La famille Caillebotte, de riches parisiens à la campagne
M. Martial Caillebotte fait du domaine yerrois l’une de leurs résidences d’été, loin des grands travaux du Baron Haussmann transformant Paris : dès 1860, il fait construire de nouvelles fabriques (chapelle romano-gothique, chalet suisse, volière en rotonde), agrandit le jardin potager, construit au bord de l’eau un petit lavoir privé et un très bel embarcadère couvert en tuiles, il embellit le parc de corbeilles et d’allées fleuries, le tout très bien entretenu par cinq jardiniers.

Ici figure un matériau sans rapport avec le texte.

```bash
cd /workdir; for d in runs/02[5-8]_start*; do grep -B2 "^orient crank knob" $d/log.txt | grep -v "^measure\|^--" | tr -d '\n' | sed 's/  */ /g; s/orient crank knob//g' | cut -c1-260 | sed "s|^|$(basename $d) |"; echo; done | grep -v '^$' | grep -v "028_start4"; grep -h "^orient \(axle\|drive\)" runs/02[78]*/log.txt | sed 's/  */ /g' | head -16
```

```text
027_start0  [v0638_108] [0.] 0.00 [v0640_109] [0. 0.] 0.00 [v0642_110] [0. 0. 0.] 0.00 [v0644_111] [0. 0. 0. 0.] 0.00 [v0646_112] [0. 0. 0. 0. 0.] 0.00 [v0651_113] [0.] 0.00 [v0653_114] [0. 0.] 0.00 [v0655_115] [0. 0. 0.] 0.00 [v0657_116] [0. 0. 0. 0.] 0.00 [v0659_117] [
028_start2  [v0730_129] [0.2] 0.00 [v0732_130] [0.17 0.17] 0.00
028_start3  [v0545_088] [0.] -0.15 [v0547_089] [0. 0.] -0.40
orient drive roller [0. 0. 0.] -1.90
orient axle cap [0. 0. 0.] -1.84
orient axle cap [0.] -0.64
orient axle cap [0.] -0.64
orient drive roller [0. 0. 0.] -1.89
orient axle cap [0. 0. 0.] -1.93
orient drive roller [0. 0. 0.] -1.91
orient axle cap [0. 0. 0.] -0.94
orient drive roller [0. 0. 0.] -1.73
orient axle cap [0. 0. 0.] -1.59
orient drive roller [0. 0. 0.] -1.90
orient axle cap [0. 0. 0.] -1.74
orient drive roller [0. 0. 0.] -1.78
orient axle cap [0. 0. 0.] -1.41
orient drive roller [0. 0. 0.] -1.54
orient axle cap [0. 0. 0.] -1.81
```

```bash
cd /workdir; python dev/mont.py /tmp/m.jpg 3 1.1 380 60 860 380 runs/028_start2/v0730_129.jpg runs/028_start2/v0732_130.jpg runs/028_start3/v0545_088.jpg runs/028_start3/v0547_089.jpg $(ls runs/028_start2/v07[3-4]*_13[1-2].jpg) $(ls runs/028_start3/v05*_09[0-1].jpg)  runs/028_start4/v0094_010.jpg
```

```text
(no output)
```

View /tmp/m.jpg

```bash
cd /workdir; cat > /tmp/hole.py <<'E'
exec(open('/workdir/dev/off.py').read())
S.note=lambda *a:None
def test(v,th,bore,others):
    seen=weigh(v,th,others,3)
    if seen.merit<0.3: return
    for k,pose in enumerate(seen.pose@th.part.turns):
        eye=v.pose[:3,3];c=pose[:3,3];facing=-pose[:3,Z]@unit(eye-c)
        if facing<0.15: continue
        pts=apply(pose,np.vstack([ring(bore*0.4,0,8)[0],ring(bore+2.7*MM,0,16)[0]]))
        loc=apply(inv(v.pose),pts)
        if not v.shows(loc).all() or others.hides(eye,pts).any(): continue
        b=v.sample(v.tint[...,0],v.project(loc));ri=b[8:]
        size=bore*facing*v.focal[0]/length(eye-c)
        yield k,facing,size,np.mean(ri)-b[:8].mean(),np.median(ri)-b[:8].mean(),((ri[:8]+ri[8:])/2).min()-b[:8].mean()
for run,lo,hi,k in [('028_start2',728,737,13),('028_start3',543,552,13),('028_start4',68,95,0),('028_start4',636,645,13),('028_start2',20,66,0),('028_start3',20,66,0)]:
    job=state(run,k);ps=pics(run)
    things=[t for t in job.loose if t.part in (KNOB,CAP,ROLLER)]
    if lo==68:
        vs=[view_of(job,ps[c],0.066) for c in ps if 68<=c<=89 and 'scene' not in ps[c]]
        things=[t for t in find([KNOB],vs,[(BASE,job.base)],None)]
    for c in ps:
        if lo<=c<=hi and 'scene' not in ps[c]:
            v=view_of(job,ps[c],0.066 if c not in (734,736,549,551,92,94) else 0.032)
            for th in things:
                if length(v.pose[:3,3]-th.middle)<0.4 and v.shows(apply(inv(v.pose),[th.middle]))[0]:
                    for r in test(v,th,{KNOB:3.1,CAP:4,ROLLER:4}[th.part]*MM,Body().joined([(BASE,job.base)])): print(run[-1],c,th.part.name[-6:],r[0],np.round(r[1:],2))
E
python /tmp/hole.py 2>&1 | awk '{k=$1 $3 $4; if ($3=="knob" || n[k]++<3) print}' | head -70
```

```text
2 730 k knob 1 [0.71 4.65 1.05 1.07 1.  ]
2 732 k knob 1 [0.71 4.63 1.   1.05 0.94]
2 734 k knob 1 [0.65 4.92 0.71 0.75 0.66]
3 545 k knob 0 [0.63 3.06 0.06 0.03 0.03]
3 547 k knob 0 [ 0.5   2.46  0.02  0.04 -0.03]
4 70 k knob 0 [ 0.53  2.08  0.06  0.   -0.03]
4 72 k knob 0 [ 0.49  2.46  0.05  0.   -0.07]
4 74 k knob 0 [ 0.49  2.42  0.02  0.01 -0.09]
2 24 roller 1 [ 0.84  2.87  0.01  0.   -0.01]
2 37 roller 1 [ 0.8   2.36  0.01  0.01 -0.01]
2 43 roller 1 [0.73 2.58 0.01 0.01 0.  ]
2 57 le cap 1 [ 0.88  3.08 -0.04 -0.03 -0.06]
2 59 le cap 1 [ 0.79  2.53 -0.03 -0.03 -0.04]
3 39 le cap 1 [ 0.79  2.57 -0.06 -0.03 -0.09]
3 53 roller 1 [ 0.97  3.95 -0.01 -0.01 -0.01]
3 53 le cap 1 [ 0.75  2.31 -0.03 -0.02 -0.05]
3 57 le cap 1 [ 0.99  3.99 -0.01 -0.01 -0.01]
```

1879 : après la mort de leur père en 1874, de leur mère en 1878, Alfred, Gustave et Martial Caillebotte vendent la propriété yerroise à des parisiens M et Mme Dubois.
- 1963 : Madame Dubois fille vend à M. Paul Chaslin, directeur de la société GEEP qui construit des bâtiments scolaires. Celui-ci entretient le parc et procède à une extension des bâtiments de la Ferme Ornée, qui abritent aujourd’hui le Centre d’Art et d’Expositions.
- 1971 : suite à un règlement judiciaire de la Société GEEP Industries, et dans le cadre d’un projet immobilier, la commune de Yerres fait l’acquisition, au franc symbolique, en 1973 de l’ensemble du domaine.
Elle fait classer la plus grande partie en 1975, puis en 1993, les principaux bâtiments et fabriques sont inscrits sur l’Inventaire Supplémentaire des Monuments Historiques. - Depuis 1995, la commune de Yerres s’emploie à réhabiliter ce patrimoine exceptionnel.
- 2012 : La Propriété est labellisée « Maison des Illustres » par le ministère de la Culture.
Les fabriques d’ornementation (Casin, Orangerie, Kiosque et Glacière), témoins de l’aménagement du domaine conçu alors comme un jardin à l’anglaise, ont été progressivement restaurées.
Le parc, pour sa part, a bénéficié du talent du paysagiste Louis Benech, qui l’a replanté et a restitué les pièces d’eau.
Le potager, entretenu avec passion par une association yerroise, a été agrandi en 2011, mais ne représente qu'un tiers de sa surface d’origine. Le peintre aimait y cultiver fleurs et fruits.
Gustave Caillebotte est connu pour avoir été un grand mécène. Aussi la ville a souhaité que sa propriété accueille un Centre d’Art et d’Expositions ouvert aux artistes contemporains.